Sara raised her face, deep in concentration with the insides of his filthy stove. If she put to inspecting it, she would have condemned him and his filthy stove right on the spot. The place was a mess. He may be close to God, but he was even closer to the ‘filth demon’.
“I will not eat from a dirty oven,” she said firmly.
She didn’t know there were grease smudges on her forehead and the tip of nose, until Christian moved closer and started pointing them out.
His hand rose and he touched the tip of her nose. “Well, you missed a spot . . . right here.”
His finger rose to her forehead. “And another spot here.”
That finger lowered to the front of her sweatshirt. “And there’s another here.”
His head suddenly bent to hers, his words muttered against her lips. “And right here.”
A firm kiss from a very confident man was even more potent than before.
&
nbsp; When it ended, she asked him, “Aren’t you supposed to be writing stuff in . . . um, books,” licking her lips to savor the taste of him: coffee, blueberry pie he’d snitched when no one looking.
“I’m all done with that endeavor.” His strong tone resonated across the minute space between them. His breath brushed her inflamed cheeks; minty. “I came in here to tell you that I am now headed to the Church to drop them off, and then to the thrift store to buy clothes for a woman who has little to no faith in me that I can pick out for her without each being hideous. Not that you do not look quite lovely wearing mine, even if put on inside out.”
Sara grinned in spite of the fact she only wanted to kiss him again . . . and again. And so damn many times until blue in the face.
“Once the chief and fire inspector let me back into my apartment, I should be allowed to search through whatever might be left to my name, and hopefully pay you back.”
He looked shocked all of a sudden. He even pulled back, leaving too much space between them. “I am not doing this to be paid back, Sara. I am doing this out of the goodness of my heart.”

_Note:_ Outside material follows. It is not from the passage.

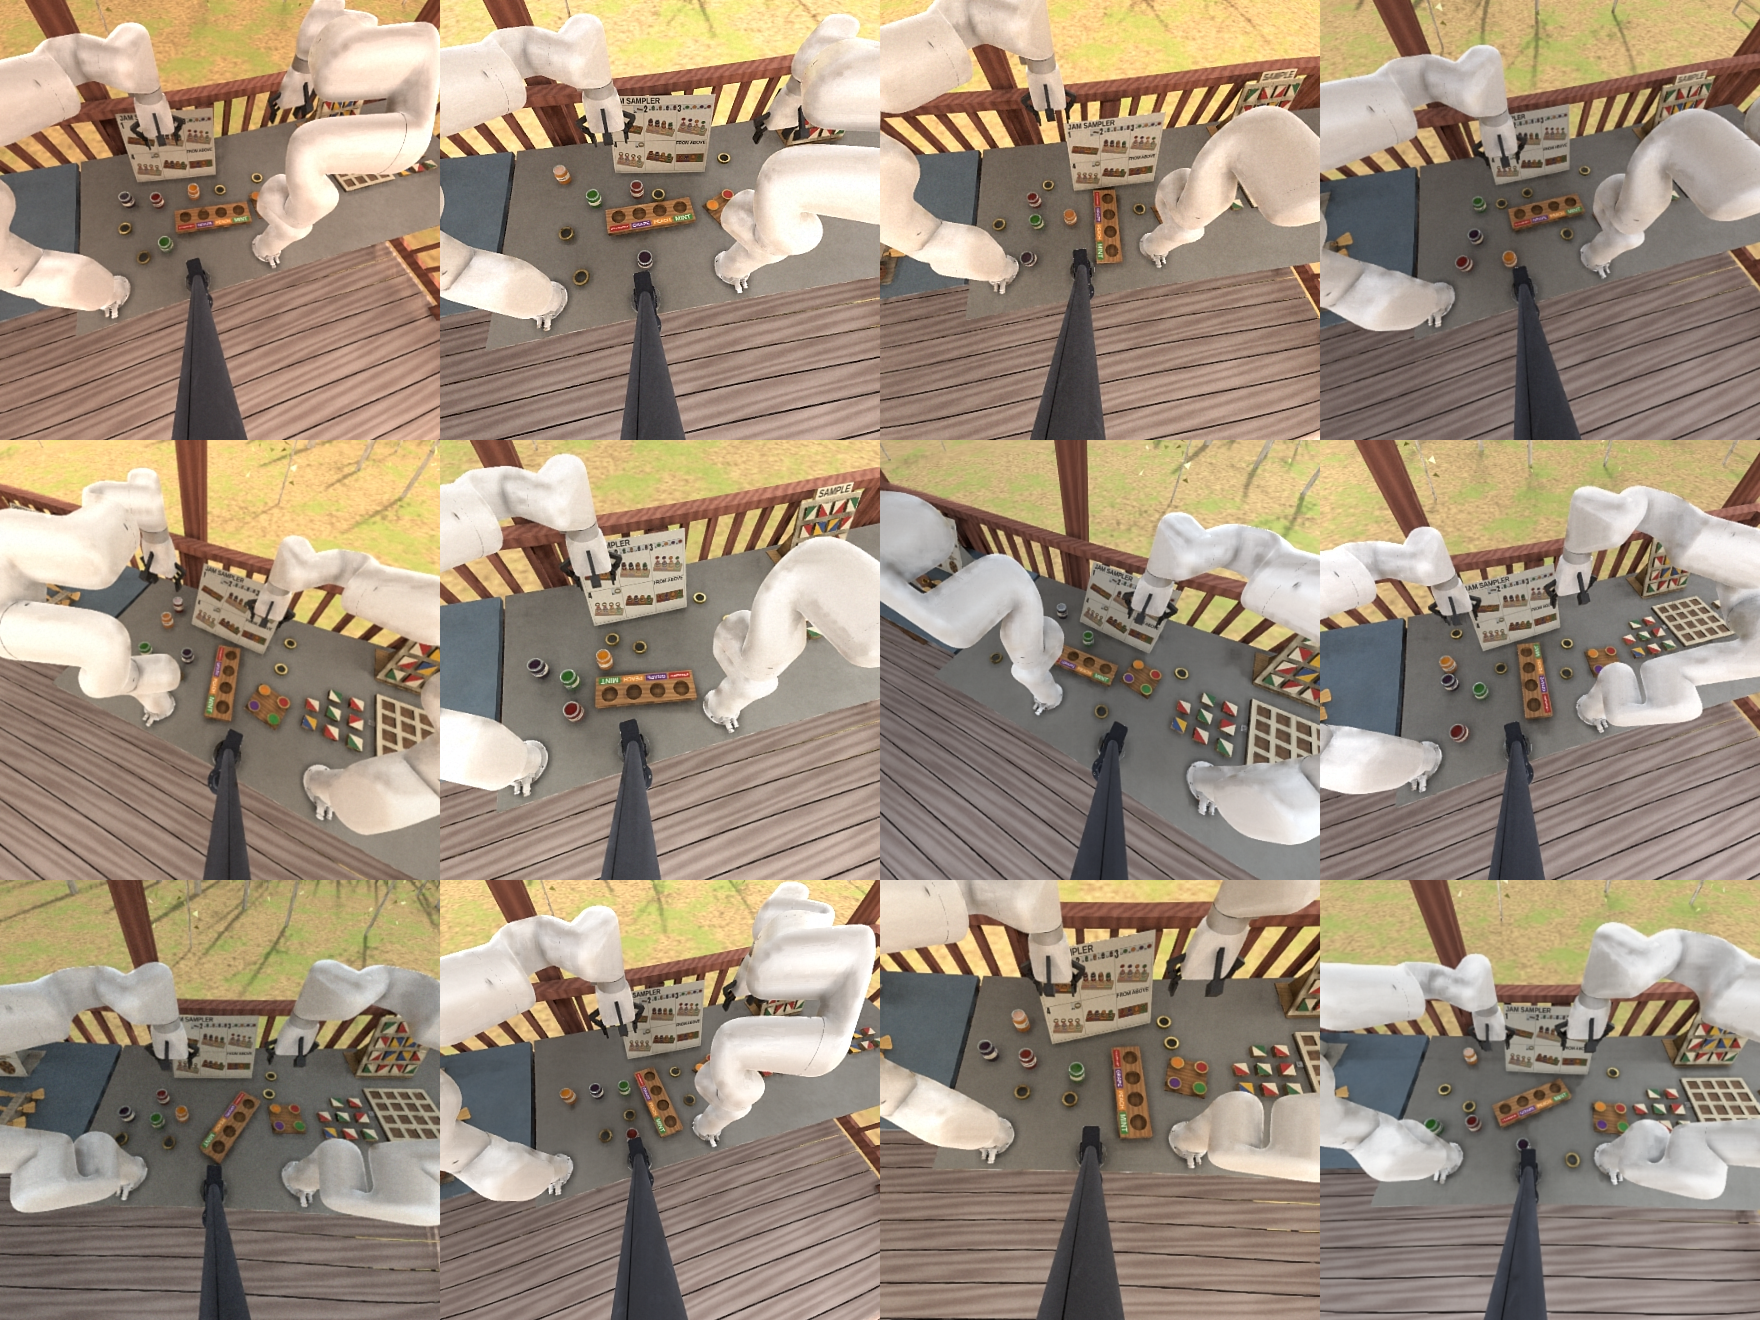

She quickly placed her hand onto his heart. “And it is a good heart, Christian. Don’t ever let anyone tell you differently.”
“Wouldn’t dream of it,” he teased. A hasty separation then made of the bodies to stall any other thoughts toward procrastination that would delay her clothing and confirm potential wrath from Mrs. Thorn.
Christian stared at her face. He seemed to be assessing her. That stare pulled away, he turned on heels, walked out of the kitchen, grabbed a stack of books from the living room floor and made for the front door.
She heard him holler from the other room, “A little help here?”
Sara found the man trying to balance the large stack in his arms and open a door handle at the same time; a truly undoable feat without three hands. She opened the door and then held it for him as he returned for another stack. When all of the books were carried to his car, he leaned down and gave her a hasty peck to the side of her cheek. Too sweet and too short, she wanted so many more.
He smiled. “You smell like over cleaner.”